Mo Farah, pictured in Ostrava last week, has reiterated following the latest Fancy Bears hack and release that he has never failed a blood test ©Getty Images

Sir Mo Farah stressed he has "never failed a blood test" following the release of hacked documents from the International Association of Athletics Federations (IAAF) which appear to show a blood test result from him and from 46 other athletes that caused initial suspicion and required further checking.

Others on the list include Sir Mo's training partner Galen Rupp from the United States and Kenya’s triple world 1500 metres champion Asbel Kiprop and 2017 London Marathon winner Mary Keitany.

Also on the list is Ireland’s 2013 world champion in the 50 kilometres race walk, Robert Heffernan.

Hackers Fancy Bears' published documents which appear to show Farah returned a sample for his athlete biological passport (ABP), which monitors blood levels over time, that needed further testing.

The data goes on to show Sir Mo was then cleared when his results were later viewed as "normal".

"We have never been informed of any of Mo's test results being outside of the legal parameters," said a spokesperson for Britain’s world and Olympic 5,000m and 10,000m champion.

"Nor has Mo ever been contacted by the IAAF about any individual result. 

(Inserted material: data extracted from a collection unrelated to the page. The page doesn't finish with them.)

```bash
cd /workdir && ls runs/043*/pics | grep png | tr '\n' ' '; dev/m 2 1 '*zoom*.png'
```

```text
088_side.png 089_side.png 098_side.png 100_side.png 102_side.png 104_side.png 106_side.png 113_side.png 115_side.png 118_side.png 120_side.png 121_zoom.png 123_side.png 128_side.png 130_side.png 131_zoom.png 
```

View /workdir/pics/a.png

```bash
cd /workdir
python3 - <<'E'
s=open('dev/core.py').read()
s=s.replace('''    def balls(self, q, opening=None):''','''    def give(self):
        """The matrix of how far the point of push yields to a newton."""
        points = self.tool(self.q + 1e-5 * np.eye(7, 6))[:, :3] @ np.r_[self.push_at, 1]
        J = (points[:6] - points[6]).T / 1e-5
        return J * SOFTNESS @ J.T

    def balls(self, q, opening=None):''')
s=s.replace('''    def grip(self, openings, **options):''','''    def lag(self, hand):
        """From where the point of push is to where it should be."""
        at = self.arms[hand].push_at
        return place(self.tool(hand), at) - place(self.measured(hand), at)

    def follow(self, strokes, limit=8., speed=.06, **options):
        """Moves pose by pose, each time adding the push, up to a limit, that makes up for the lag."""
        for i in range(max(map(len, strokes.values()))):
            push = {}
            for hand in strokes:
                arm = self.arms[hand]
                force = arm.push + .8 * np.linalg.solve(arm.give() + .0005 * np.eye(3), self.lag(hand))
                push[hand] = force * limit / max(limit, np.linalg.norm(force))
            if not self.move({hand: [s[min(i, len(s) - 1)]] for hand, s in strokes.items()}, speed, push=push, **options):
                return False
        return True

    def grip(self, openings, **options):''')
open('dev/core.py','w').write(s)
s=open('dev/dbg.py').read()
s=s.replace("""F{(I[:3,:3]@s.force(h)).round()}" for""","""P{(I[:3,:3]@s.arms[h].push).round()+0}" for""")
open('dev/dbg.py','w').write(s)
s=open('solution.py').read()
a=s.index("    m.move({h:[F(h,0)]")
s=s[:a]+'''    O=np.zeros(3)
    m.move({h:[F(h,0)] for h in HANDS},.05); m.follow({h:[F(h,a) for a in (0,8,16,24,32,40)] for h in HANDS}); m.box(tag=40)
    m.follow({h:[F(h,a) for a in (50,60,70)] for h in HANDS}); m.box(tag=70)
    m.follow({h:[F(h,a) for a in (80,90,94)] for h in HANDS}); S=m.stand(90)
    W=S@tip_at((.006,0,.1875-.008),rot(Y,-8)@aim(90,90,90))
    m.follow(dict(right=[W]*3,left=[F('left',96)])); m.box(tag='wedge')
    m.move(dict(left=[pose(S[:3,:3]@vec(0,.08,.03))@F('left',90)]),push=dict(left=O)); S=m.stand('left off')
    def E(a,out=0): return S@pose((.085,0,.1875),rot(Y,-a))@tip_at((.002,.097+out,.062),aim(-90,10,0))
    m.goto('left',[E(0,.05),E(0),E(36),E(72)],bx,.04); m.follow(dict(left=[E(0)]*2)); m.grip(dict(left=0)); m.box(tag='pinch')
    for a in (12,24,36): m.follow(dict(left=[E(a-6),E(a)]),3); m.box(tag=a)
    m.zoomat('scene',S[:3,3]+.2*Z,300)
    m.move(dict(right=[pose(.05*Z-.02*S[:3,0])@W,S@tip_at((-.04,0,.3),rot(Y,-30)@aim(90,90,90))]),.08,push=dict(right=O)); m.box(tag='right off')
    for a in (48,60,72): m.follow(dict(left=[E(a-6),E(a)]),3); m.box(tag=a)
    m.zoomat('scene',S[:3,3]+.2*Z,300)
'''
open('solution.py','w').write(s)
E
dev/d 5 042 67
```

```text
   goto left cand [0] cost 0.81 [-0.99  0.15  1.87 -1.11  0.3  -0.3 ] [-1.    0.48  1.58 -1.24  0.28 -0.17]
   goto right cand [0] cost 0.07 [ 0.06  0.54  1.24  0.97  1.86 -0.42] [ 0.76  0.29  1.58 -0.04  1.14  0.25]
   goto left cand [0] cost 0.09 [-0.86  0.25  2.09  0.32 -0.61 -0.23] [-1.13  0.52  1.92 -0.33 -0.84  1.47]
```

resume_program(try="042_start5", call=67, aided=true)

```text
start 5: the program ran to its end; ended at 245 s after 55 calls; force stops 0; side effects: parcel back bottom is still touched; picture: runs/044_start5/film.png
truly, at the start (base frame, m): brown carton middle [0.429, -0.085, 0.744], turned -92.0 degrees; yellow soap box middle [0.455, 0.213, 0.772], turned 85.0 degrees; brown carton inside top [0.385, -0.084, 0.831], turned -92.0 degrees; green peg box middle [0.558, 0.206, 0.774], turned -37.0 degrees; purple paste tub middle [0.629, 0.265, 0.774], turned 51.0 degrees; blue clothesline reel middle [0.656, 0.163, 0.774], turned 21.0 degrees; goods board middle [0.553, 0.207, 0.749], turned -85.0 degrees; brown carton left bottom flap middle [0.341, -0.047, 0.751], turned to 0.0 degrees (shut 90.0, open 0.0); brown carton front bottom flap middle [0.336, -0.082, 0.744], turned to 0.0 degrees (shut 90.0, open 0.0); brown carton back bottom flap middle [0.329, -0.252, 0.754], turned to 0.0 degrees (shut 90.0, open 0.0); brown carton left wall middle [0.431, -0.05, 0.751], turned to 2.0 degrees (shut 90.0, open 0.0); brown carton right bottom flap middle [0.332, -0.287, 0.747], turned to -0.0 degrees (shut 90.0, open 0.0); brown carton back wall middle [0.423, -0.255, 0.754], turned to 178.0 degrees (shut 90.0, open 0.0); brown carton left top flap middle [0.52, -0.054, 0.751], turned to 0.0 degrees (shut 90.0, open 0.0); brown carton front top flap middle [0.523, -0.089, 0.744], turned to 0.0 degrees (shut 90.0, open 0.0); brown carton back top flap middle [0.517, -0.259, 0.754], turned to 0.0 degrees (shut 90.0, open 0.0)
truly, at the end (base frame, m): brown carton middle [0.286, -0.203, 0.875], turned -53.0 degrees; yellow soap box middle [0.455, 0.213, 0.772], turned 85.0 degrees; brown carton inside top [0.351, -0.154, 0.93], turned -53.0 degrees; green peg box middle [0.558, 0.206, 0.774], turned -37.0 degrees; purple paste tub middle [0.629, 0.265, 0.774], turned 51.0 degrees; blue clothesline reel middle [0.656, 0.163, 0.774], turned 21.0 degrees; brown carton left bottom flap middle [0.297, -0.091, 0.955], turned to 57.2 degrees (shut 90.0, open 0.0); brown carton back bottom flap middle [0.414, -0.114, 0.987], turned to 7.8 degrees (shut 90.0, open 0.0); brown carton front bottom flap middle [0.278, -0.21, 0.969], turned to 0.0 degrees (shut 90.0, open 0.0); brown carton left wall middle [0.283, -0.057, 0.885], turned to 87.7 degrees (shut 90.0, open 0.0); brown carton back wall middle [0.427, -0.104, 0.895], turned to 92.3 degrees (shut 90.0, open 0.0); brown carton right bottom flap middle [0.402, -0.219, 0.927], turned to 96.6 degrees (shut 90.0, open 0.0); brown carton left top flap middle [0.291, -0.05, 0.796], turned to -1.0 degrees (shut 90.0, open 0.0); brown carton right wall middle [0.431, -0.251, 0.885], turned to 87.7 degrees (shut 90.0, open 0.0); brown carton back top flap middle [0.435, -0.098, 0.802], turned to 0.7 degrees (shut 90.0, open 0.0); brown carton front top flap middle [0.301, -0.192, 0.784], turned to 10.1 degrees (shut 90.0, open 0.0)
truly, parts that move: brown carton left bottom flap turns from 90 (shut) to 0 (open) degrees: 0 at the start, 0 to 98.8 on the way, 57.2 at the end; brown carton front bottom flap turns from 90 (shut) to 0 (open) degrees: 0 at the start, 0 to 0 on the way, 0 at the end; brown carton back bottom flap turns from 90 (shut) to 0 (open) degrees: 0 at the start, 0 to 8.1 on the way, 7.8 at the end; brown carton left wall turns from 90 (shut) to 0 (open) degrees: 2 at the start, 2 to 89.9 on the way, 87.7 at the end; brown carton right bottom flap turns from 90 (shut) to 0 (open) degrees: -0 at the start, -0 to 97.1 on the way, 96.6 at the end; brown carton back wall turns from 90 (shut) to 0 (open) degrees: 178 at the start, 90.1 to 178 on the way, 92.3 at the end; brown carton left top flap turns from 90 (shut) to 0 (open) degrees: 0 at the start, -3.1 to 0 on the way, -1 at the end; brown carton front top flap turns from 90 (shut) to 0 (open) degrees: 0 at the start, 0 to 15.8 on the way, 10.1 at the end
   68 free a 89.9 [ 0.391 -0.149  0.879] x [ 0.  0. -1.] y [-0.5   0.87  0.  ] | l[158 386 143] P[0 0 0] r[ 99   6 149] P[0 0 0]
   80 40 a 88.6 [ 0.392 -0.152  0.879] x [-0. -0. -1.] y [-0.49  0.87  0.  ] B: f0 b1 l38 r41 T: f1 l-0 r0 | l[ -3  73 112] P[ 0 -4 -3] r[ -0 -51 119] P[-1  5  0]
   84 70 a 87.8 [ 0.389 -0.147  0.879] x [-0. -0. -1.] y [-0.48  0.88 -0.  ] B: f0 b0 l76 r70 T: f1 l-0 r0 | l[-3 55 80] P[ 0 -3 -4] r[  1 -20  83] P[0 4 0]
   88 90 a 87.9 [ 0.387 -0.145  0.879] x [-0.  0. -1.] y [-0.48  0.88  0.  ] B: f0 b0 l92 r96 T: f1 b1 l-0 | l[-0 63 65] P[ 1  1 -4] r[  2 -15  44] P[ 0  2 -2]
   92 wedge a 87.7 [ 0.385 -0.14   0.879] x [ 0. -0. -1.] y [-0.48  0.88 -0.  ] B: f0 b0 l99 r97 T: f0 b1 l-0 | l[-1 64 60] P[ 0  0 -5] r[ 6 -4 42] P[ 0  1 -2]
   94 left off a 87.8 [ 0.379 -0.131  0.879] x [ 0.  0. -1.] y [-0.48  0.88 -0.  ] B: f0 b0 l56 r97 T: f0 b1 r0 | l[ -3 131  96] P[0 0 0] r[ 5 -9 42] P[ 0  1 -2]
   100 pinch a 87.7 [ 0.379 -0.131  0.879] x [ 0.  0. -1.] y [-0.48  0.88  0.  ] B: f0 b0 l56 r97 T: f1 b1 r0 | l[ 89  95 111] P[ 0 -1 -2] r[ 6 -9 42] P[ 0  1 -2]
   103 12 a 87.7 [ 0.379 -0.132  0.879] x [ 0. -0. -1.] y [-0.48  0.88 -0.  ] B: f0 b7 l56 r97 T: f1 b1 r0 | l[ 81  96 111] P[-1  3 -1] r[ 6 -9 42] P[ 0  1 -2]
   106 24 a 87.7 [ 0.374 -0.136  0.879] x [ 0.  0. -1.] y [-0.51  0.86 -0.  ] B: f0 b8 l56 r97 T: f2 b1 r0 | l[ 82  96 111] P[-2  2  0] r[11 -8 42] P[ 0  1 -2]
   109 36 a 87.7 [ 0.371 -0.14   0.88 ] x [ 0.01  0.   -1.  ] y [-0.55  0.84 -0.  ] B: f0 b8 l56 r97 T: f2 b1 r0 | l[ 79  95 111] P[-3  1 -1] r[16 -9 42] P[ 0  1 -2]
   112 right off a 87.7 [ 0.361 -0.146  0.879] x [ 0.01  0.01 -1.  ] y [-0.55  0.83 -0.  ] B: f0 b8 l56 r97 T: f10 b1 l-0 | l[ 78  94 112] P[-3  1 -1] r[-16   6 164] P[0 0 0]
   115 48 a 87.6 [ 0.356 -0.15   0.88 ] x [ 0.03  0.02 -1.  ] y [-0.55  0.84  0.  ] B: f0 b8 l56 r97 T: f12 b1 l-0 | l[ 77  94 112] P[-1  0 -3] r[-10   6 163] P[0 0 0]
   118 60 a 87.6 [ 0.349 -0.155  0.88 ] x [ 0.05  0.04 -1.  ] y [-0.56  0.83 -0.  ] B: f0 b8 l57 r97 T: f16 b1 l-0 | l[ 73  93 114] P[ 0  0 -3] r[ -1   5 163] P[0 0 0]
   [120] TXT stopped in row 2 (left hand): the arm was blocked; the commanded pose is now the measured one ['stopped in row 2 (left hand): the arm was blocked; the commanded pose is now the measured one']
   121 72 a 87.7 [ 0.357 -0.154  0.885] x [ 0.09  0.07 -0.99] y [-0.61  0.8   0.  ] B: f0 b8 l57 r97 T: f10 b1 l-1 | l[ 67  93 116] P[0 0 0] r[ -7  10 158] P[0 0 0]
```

"It is totally incorrect and defamatory to suggest otherwise, and we will pursue any claims to the contrary through all necessary legal routes.

"It has been widely reported that previous leaks from this organisation have included false or altered documents and we have asked the IAAF to urgently look into the validity.

"Regardless, any suggestion of misconduct is entirely false and seriously misleading.

"Mo Farah has been subject to many blood tests during his career and has never failed a single one."

Sir Mo is currently preparing for what will probably be his last track races at the IAAF in London from August 4 until 13.

Fancy Bears' - thought to be a Russian hacking group - began releasing data last year and focused largely on naming those who had sought therapeutic use exemptions, which allow athletes to take banned substances for verified medical needs.

The IAAF revealed  in April it was hacked by the group in February.

It said it believed this latest release of data is likely to be from the same hack but was "looking into" the matter.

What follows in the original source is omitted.